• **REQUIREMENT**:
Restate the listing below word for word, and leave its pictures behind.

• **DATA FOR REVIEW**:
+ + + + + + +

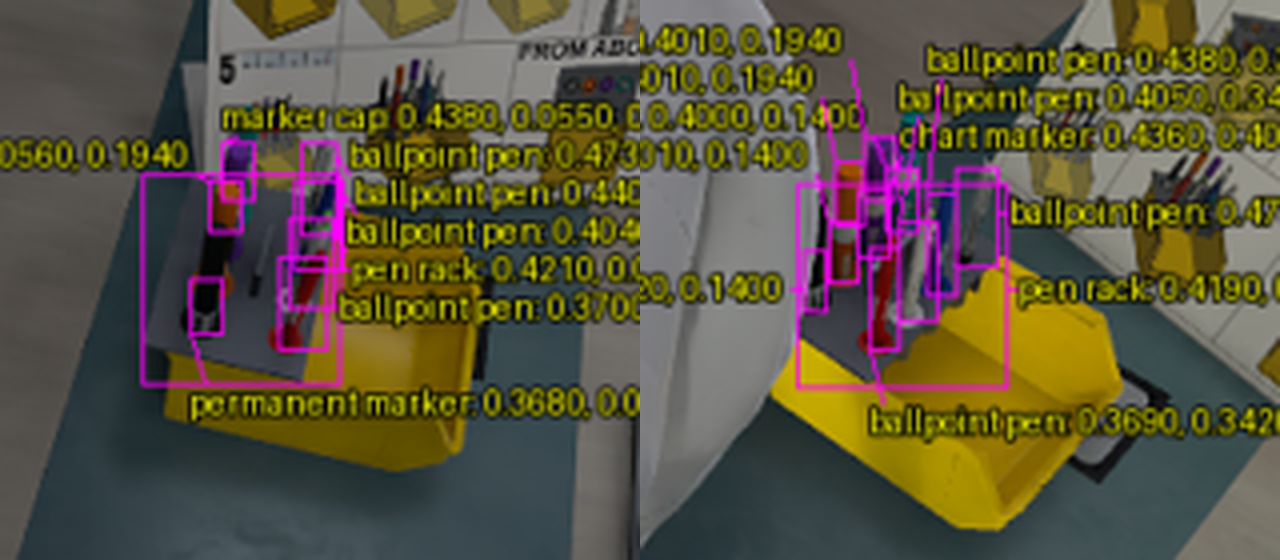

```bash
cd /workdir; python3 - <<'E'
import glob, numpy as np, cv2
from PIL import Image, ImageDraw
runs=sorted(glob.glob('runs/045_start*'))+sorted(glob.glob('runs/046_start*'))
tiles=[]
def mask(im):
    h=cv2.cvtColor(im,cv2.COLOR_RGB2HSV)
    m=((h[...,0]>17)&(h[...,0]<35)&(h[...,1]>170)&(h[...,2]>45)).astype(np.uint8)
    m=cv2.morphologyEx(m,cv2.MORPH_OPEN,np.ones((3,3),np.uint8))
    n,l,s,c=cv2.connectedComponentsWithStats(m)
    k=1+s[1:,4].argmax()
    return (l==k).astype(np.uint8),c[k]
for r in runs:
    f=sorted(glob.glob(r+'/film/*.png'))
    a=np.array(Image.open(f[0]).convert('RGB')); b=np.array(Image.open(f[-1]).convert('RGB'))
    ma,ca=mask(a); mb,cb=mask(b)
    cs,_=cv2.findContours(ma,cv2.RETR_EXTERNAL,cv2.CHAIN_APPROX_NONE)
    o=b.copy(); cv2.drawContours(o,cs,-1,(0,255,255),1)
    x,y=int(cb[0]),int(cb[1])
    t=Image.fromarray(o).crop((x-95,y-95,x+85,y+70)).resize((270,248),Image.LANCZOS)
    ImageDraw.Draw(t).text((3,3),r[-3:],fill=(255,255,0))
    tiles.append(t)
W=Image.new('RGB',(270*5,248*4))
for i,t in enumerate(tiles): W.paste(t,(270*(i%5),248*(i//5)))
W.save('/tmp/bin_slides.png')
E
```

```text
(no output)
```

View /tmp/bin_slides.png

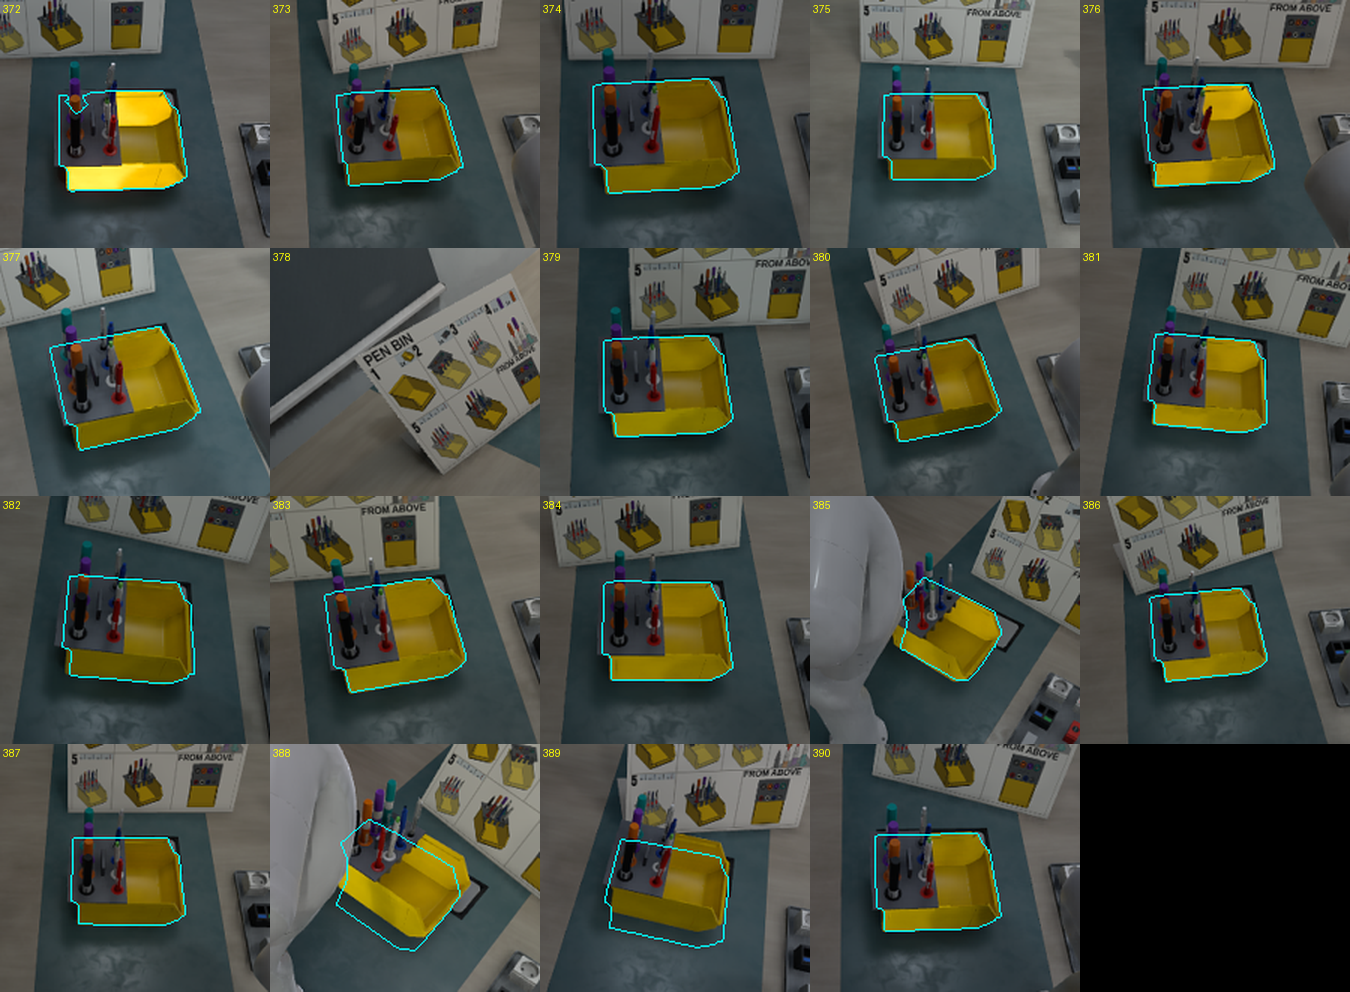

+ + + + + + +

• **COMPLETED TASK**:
```bash
cd /workdir; python3 - <<'E'
import glob, numpy as np, cv2
from PIL import Image, ImageDraw
runs=sorted(glob.glob('runs/045_start*'))+sorted(glob.glob('runs/046_start*'))
tiles=[]
def mask(im):
    h=cv2.cvtColor(im,cv2.COLOR_RGB2HSV)
    m=((h[...,0]>17)&(h[...,0]<35)&(h[...,1]>170)&(h[...,2]>45)).astype(np.uint8)
    m=cv2.morphologyEx(m,cv2.MORPH_OPEN,np.ones((3,3),np.uint8))
    n,l,s,c=cv2.connectedComponentsWithStats(m)
    k=1+s[1:,4].argmax()
    return (l==k).astype(np.uint8),c[k]
for r in runs:
    f=sorted(glob.glob(r+'/film/*.png'))
    a=np.array(Image.open(f[0]).convert('RGB')); b=np.array(Image.open(f[-1]).convert('RGB'))
    ma,ca=mask(a); mb,cb=mask(b)
    cs,_=cv2.findContours(ma,cv2.RETR_EXTERNAL,cv2.CHAIN_APPROX_NONE)
    o=b.copy(); cv2.drawContours(o,cs,-1,(0,255,255),1)
    x,y=int(cb[0]),int(cb[1])
    t=Image.fromarray(o).crop((x-95,y-95,x+85,y+70)).resize((270,248),Image.LANCZOS)
    ImageDraw.Draw(t).text((3,3),r[-3:],fill=(255,255,0))
    tiles.append(t)
W=Image.new('RGB',(270*5,248*4))
for i,t in enumerate(tiles): W.paste(t,(270*(i%5),248*(i//5)))
W.save('/tmp/bin_slides.png')
E
```

```text
(no output)
```

View /tmp/bin_slides.png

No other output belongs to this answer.